Define the sequence $a_1, a_2, a_3, \ldots$ by $a_n = \sum\limits_{k=1}^n \sin{k}$ , where $k$ represents radian measure. Find the index of the 100th term for which $a_n < 0$ .

Solution 1

If $n = 1$ , $a_n = \sin(1) > 0$ . Then if $n$ satisfies $a_n < 0$ , $n \ge 2$ , and $a_n = \sum_{k=1}^n \sin(k) = \cfrac{1}{\sin{1}} \sum_{k=1}^n\sin(1)\sin(k) = \cfrac{1}{2\sin{1}} \sum_{k=1}^n\cos(k - 1) - \cos(k + 1) = \cfrac{1}{2\sin(1)} [\cos(0) + \cos(1) - \cos(n) - \cos(n + 1)].$ Since $2\sin 1$ is positive, it does not affect the sign of $a_n$ . Let $b_n = \cos(0) + \cos(1) - \cos(n) - \cos(n + 1)$ . Now since $\cos(0) + \cos(1) = 2\cos\left(\cfrac{1}{2}\right)\cos\left(\cfrac{1}{2}\right)$ and $\cos(n) + \cos(n + 1) = 2\cos\left(n + \cfrac{1}{2}\right)\cos\left(\cfrac{1}{2}\right)$ , $b_n$ is negative if and only if $\cos\left(\cfrac{1}{2}\right) < \cos\left(n + \cfrac{1}{2}\right)$ , or when $n \in [2k\pi - 1, 2k\pi]$ . Since $\pi$ is irrational, there is always only one integer in the range, so there are values of $n$ such that $a_n < 0$ at $2\pi, 4\pi, \cdots$ . Then the hundredth such value will be when $k = 100$ and $n = \lfloor 200\pi \rfloor = \lfloor 628.318 \rfloor = \boxed{628}$ .

Solution 2

Notice that $a_n$ is the imaginary part of $\sum_{k=1}^n e^{ik}$ , by Euler's formula. Using the geometric series formula, we find that this sum is equal to $\frac{e^{i(n+1)}-e^i}{e^i-1} = \frac{\cos (n+1) - \cos 1 + i (\sin (n+1) - \sin 1) }{\cos 1 - 1 + i \sin 1}$ We multiply the fraction by the conjugate of the denominator so that we can separate out the real and imaginary parts of the above expression. Multiplying, we have $\frac{(\cos 1 - 1)(\cos(n+1)-\cos 1) + (\sin 1)(\sin(n+1)-\sin 1) + i((\sin(n+1) - \sin 1)(\cos 1 - 1) - (\sin 1)(\cos(n+1)-\cos 1))}{\cos^2 1 - 2 \cos 1 + 1 + \sin^2 1}$ We only need to look at the imaginary part, which is $\frac{(\sin(n+1) \cos 1 - \cos(n+1) \sin 1) - \sin 1 \cos 1 + \sin 1 - \sin (n+1) + \sin 1 \cos 1}{2-2 \cos 1} = \frac{\sin n - \sin(n+1) + \sin 1}{2-2 \cos 1}$ Since $\cos 1 < 1$ , $2-2 \cos 1 > 0$ , so the denominator is positive. Thus, in order for the whole fraction to be negative, we must have $\sin (n+1) - \sin n > \sin 1 \implies 2 \cos \left(n + \frac{1}{2} \right) \sin \frac{1}{2} > \sin 1 \implies \cos \left( n + \frac{1}{2} \right) > \frac{\sin 1}{2 \sin{\frac{1}{2}}} = \cos \left(\frac{1}{2} \right),$ by sum to product. This only holds when $n$ is between $2\pi k - 1$ and $2\pi k$ for integer $k$ [continuity proof here], and since this has exactly one integer solution for every such interval, the $100$ th such $n$ is $\lfloor 200\pi \rfloor = \boxed{628}$ .

Solution 3

Similar to solution 2, we set a complex number $z=\cos 1+i\sin 1$ . We start from $z$ instead of $1$ because $k$ starts from $1$ : be careful.

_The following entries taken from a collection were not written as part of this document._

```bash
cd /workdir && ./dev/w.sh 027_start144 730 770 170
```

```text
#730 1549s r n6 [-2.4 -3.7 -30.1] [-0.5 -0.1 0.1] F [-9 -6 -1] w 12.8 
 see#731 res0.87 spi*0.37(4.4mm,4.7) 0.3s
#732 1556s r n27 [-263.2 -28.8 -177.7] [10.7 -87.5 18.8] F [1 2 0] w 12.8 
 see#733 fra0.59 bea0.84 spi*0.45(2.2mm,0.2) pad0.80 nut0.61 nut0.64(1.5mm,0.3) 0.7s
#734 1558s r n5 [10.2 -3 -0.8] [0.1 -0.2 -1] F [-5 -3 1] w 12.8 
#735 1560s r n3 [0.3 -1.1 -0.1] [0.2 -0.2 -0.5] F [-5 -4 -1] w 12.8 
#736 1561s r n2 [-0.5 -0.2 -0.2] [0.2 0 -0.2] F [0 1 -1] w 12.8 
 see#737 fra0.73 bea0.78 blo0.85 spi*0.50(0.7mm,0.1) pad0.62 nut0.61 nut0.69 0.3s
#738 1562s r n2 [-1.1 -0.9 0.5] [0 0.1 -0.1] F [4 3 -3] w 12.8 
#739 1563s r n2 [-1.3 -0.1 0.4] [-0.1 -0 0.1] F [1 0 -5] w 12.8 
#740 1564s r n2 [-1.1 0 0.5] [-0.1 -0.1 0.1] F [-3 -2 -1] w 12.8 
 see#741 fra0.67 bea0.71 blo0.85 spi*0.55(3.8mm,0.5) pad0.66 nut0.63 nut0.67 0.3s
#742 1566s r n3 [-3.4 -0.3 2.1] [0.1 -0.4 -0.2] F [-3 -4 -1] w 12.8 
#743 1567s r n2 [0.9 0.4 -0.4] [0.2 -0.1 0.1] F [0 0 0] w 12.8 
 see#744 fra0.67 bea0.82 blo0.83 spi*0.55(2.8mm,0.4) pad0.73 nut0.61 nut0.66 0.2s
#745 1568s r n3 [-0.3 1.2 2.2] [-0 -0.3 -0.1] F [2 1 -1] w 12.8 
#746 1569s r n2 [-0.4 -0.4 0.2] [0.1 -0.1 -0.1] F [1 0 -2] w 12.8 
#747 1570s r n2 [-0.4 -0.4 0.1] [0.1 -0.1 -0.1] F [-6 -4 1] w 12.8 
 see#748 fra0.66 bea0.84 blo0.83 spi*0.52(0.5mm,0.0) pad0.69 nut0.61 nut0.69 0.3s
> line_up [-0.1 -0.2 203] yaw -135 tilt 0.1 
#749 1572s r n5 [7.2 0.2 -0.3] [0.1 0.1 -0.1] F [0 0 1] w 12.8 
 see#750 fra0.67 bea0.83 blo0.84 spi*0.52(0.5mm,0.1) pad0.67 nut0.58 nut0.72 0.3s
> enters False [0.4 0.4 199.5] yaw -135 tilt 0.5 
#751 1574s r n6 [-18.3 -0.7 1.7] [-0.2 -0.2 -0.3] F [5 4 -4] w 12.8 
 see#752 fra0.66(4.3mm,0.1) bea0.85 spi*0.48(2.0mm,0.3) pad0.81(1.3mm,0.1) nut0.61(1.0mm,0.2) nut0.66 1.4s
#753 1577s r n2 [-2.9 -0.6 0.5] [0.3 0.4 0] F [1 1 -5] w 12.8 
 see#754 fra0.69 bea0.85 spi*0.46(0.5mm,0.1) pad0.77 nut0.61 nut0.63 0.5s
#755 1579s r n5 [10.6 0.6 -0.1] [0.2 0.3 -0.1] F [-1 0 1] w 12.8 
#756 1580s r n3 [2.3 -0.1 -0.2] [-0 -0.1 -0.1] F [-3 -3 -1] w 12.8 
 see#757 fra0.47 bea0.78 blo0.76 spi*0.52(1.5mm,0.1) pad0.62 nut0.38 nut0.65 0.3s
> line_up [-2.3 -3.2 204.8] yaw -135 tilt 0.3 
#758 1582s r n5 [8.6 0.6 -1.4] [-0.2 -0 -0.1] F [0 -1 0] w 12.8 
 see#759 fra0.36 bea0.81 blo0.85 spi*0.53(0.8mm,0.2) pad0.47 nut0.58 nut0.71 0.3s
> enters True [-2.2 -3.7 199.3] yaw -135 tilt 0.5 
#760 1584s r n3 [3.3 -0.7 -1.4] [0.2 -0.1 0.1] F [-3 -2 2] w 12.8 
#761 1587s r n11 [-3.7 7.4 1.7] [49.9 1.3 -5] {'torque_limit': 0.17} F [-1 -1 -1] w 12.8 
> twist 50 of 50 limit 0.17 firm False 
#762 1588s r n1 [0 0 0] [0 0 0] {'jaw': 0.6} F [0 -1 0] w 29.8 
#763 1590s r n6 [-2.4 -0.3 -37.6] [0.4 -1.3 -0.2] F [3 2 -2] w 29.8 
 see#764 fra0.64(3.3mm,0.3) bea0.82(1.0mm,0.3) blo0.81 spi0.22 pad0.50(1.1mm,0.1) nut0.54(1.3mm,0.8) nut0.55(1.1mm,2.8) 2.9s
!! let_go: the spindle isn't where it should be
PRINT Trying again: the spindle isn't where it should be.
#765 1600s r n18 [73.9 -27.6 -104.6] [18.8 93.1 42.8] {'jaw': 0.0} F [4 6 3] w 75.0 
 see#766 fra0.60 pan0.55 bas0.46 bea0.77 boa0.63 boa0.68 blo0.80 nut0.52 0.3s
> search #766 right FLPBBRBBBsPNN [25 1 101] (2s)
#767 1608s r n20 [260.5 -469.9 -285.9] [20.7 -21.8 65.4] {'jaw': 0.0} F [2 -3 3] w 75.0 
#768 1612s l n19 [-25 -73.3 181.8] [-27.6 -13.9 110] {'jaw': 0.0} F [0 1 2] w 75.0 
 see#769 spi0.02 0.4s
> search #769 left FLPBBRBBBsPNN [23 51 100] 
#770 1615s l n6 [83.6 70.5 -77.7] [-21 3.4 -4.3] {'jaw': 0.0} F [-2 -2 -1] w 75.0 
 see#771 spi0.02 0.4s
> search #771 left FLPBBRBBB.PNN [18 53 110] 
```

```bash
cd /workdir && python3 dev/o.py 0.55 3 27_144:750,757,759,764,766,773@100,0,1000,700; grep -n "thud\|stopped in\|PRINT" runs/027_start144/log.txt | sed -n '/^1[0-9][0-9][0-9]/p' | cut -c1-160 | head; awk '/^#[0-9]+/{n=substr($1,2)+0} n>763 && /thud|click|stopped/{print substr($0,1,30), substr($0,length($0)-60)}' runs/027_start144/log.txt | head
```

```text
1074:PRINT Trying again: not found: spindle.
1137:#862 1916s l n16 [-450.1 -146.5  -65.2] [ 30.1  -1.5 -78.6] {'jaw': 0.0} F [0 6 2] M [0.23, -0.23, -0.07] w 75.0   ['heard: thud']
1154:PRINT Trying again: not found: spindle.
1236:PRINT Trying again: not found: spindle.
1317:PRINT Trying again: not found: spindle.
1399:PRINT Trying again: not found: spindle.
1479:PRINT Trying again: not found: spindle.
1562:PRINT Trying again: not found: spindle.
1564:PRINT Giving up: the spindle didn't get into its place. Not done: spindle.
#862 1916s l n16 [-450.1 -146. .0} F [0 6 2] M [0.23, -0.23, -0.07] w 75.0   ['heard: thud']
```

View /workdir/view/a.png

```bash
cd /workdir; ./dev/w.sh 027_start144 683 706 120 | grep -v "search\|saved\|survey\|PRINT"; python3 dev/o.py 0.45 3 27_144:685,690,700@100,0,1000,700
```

The sum of $z+z^2+z^3+z^4+z^5\dots=\frac{z-z^{n+1}}{1-z}=\frac{z}{z-1}\left(z^n-1\right)$ .

We are trying to make $n$ so that the imaginary part of this expression is negative.

The argument of $z$ is $1$ . The argument of $z-1$ , however, is a little more tricky. $z-1$ is on a circle centered on $(-1,0)$ with radius $1$ . The change in angle due to $z$ is $1$ with respect to the center, but the angle that $z-1$ makes with the $y$ -axis is $half$ the change, due to Circle Theorems (this intercepted arc is the argument of $z$ ), because the $y$ - axis is tangent to the circle at the origin. So $\text{arg}(z-1)=\frac{\pi+1}{2}$ . Dividing $z$ by $z-1$ subtracts the latter argument from the former, so the angle of the quotient with the $x$ -axis is $\frac{1-\pi}{2}$ .

We want the argument of the whole expression $-\pi<\theta<0$ . This translates into $\frac{-\pi-1}{2}<\text{arg}\left(z^n-1\right)<\frac{\pi-1}{2}$ . $z^n-1$ also consists of points on the circle centered at $(-1,0)$ , so we deal with this argument similarly: the argument of $z^n$ is twice the angle $z^n-1$ makes with the $y$ -axis. Since $z^n-1$ is always negative, $\frac{-3\pi}{2}<\text{arg}\left(z^n-1\right)<\frac{-\pi}{2}$ , and the left bound is the only one that is important. Either way, the line (the line consists of both bounds) makes a $\frac{\pi}{2}-\frac{\pi-1}{2}=\frac{-1}{2}$ angle with the $y$ -axis both ways.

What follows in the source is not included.